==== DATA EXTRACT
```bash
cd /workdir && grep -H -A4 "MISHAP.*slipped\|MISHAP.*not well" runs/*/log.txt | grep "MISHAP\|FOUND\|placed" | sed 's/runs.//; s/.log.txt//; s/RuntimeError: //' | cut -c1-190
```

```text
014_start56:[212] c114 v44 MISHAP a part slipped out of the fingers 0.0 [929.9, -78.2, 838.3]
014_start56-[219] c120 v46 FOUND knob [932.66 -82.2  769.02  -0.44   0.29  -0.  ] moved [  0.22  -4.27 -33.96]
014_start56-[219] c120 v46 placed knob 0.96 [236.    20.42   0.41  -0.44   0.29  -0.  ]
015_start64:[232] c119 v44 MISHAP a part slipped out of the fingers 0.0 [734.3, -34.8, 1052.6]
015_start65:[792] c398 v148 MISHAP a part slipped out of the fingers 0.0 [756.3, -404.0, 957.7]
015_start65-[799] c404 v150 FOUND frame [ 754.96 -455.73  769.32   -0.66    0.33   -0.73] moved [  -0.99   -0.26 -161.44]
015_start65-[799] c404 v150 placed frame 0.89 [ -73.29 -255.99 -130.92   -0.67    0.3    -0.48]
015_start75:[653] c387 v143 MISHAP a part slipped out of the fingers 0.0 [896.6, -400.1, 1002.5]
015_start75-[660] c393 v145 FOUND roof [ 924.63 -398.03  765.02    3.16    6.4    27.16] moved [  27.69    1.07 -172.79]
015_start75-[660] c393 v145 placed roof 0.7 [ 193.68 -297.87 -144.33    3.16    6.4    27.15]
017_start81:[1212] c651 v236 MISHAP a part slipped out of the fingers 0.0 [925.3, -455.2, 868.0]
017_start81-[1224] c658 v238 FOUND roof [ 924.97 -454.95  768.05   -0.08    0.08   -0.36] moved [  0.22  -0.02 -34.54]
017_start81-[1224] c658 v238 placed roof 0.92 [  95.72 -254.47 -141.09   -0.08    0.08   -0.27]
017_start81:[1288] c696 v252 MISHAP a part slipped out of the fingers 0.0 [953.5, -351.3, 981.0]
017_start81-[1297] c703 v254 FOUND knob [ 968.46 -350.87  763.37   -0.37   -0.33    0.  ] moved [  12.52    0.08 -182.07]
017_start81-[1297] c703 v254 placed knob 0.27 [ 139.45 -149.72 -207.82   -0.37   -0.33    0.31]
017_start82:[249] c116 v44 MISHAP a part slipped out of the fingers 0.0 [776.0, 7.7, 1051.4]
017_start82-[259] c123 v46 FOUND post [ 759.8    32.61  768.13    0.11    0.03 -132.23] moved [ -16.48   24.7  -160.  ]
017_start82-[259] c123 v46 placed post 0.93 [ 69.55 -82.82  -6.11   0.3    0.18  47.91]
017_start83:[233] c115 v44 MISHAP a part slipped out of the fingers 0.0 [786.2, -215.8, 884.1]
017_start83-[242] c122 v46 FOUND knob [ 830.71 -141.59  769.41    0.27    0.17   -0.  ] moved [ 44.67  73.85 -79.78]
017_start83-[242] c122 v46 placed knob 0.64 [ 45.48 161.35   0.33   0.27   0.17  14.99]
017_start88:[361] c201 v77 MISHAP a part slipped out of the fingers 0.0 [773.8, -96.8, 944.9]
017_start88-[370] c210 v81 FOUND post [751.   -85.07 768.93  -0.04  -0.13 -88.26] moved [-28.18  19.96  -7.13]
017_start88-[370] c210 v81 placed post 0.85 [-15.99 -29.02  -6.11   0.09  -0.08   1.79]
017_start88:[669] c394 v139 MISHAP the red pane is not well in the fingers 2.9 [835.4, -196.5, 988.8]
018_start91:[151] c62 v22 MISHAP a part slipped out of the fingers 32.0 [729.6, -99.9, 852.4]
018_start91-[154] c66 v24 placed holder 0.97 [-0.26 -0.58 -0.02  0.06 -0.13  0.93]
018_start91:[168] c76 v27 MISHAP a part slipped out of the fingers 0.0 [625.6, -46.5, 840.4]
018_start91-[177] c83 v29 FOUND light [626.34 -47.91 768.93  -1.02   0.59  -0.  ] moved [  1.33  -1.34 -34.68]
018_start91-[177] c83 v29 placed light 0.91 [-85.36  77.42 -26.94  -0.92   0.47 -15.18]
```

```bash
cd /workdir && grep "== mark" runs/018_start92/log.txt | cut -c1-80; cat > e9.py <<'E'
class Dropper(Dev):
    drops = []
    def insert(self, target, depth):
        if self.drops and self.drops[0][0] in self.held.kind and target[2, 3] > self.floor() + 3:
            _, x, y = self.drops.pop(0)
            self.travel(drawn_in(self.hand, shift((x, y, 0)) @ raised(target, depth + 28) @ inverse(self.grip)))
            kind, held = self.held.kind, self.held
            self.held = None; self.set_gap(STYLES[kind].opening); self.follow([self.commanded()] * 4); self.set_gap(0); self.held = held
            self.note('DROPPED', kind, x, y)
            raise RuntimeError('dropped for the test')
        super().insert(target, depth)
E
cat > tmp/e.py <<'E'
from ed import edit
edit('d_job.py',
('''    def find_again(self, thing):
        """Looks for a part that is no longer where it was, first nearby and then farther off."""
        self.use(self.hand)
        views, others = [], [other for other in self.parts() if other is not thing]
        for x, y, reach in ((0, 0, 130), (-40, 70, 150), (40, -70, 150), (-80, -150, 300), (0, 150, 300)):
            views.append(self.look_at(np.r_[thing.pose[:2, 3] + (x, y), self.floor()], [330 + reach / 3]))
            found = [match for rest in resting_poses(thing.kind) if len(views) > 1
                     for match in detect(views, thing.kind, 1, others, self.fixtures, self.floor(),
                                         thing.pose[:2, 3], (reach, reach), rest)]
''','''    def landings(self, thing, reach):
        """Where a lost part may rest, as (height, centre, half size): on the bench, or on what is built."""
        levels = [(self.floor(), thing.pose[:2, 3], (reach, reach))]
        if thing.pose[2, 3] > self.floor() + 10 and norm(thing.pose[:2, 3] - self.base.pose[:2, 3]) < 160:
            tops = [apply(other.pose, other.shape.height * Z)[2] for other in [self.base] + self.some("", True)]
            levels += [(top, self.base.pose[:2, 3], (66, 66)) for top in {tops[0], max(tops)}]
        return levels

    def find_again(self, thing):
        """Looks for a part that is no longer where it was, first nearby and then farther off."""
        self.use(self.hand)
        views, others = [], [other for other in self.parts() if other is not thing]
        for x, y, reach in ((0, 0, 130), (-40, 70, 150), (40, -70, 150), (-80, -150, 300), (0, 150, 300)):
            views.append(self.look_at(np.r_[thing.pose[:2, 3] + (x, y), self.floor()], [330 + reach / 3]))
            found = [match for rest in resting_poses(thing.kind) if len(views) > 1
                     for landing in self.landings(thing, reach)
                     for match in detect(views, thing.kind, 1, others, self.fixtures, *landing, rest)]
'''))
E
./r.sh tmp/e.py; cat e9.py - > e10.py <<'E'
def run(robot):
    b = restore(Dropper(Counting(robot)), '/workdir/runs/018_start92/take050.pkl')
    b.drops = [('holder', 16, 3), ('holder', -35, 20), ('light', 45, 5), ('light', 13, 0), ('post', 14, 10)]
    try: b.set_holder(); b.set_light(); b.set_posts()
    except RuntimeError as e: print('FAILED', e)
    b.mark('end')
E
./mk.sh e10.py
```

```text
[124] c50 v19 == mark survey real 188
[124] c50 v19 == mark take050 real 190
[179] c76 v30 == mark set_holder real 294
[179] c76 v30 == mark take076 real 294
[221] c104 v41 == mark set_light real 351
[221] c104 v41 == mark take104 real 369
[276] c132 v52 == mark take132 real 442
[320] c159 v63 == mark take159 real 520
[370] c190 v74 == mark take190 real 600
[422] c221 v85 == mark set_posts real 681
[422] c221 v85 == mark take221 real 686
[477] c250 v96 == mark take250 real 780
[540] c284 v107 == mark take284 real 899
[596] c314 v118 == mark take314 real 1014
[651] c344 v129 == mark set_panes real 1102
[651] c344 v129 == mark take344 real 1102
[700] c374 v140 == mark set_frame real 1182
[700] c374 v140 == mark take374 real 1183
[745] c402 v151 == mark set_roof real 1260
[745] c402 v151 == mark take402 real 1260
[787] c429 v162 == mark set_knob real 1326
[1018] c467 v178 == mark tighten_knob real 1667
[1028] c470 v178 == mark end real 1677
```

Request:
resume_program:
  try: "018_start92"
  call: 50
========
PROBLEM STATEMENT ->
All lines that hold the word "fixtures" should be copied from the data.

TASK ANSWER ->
                     for match in detect(views, thing.kind, 1, others, self.fixtures, self.floor(),
                     for match in detect(views, thing.kind, 1, others, self.fixtures, *landing, rest)]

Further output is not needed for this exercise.